実際の彼も酒で交通事故を起こし、厚生施設でのリハビリの一環として本作の脚本を記し、それを読んだ友人のアルマ・ハレル監督が映画化を申し出て、その後も両者で脚本アレンジのやりとりなどを重ねがら具現化されていったもの。
(ちなみにタイトルの“ハニーボーイ”とは、シャイア・ラブーフ自身が子役時代に言われていたあだ名とのこと)

本作を煮詰めていく過程でラブーフは、それまで長年音信不通だった実父とも再会しているようです。

アルマ・ハエル監督は本作の主人公オーティスの少年時代を『ピノキオ』に例えて語っています。

つまりは操り人形の少年が、いかにして本物の人間としての少年になっていくのか?

少年時代のオーティスを演じるノア・ジュブは『ワンダー 君は太陽』『フォードVSフェラーリ』などで注目を集めている、本作のオーティスさながらの人気子役です。

恐らくはまだ幼い彼も、この役にはかなり思うところがあって演じたに相違ないでしょう。

また実父をモデルにしたジェームズを自ら演じることになったシャイア・ラブーフも、自身も大人になったことで初めて見えてくる父の内面的苦悩なども肌で理解しつつ演じられていったようです。

こうした父と子の関係性をアルマ・ハレル監督は、特に少年時代は労働者階級のコミュニティでもあるサンバレーのピンク・モーテルを主舞台に据えつつ、独創的に演出していきます。

正直、人気子役がこのようなところに住んでいることに驚きつつ、実はその場が父親の象徴にもなっていて、ではいかに少年はそこから脱出するのか? もひとつのテーマにはなっているでしょう。

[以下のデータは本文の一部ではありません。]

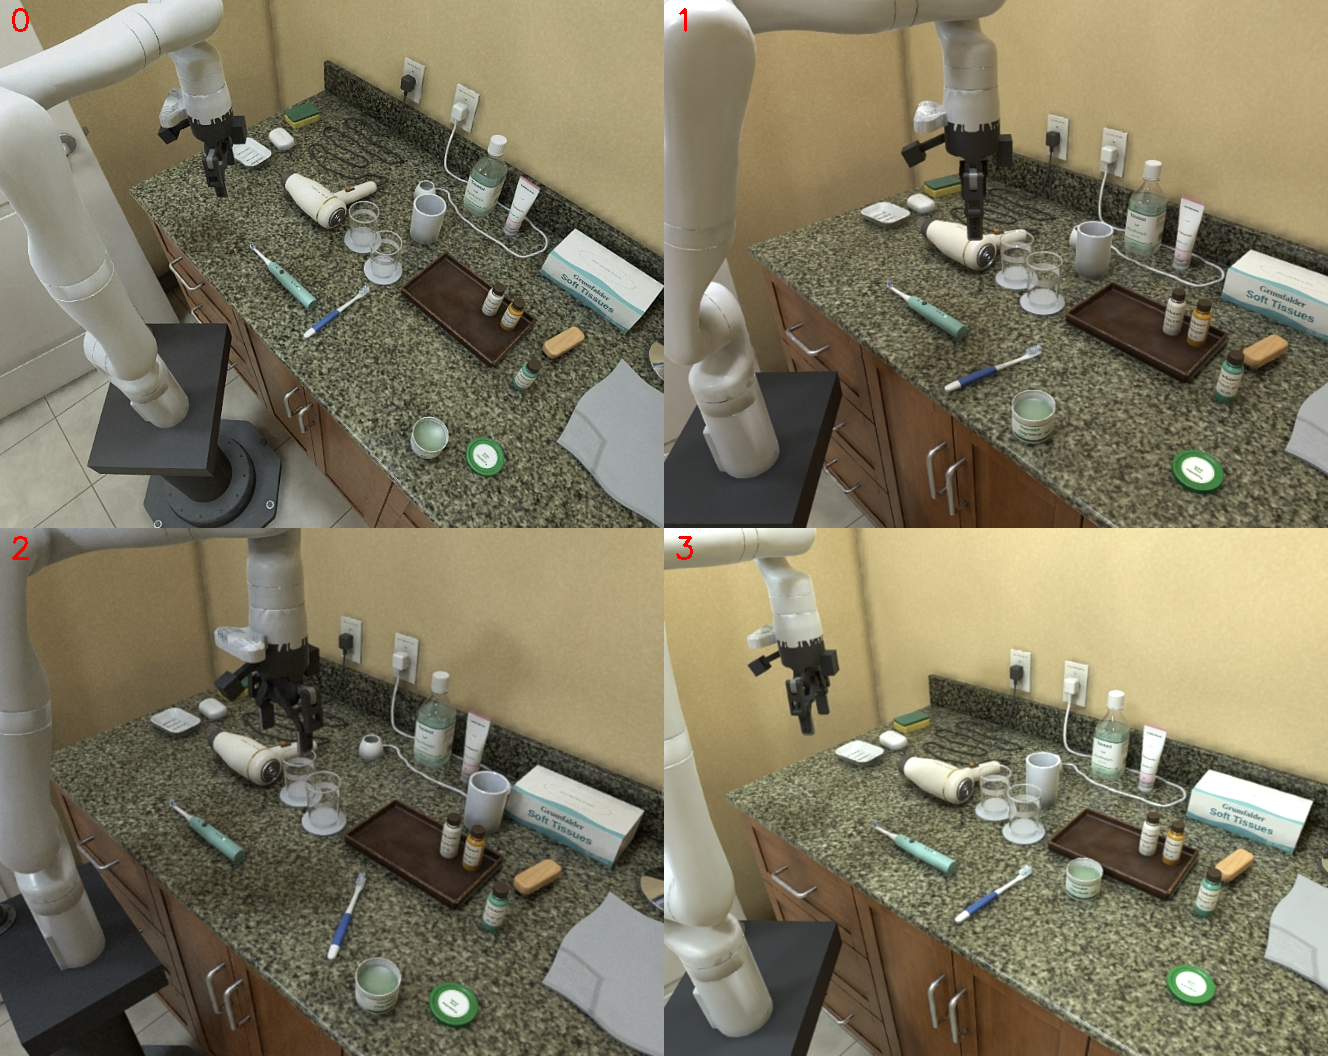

またハレル監督は撮影監督ナターシャ・ブライエと細かく打ち合わせしながら、心理学的な視覚効果をもたらす映像の色彩の構築にも腐心したとのことで、こうした彼女たちの試みは、実に映画そのものをファンタスティックに照らすことにも大いに貢献しています。

さらにはモーテルの隣人である年上少女の存在によって、子どもから思春期へ突入していこうとする過程の少年の心の揺れをさりげなくも巧みに描いているあたりも、実に「少年の心をわかってらっしゃる!」と唸らされます。

子どもはいつになったら大人になるのか? 実はいつまでも大人になったふりをしている子どもなのではないか? などなど、さまざまなことを思い浮かべながら見入ってしまうヒューマン映画であり、既に世界中の映画祭などで喝采を浴びてきた秀作が、いよいよ日本上陸しました!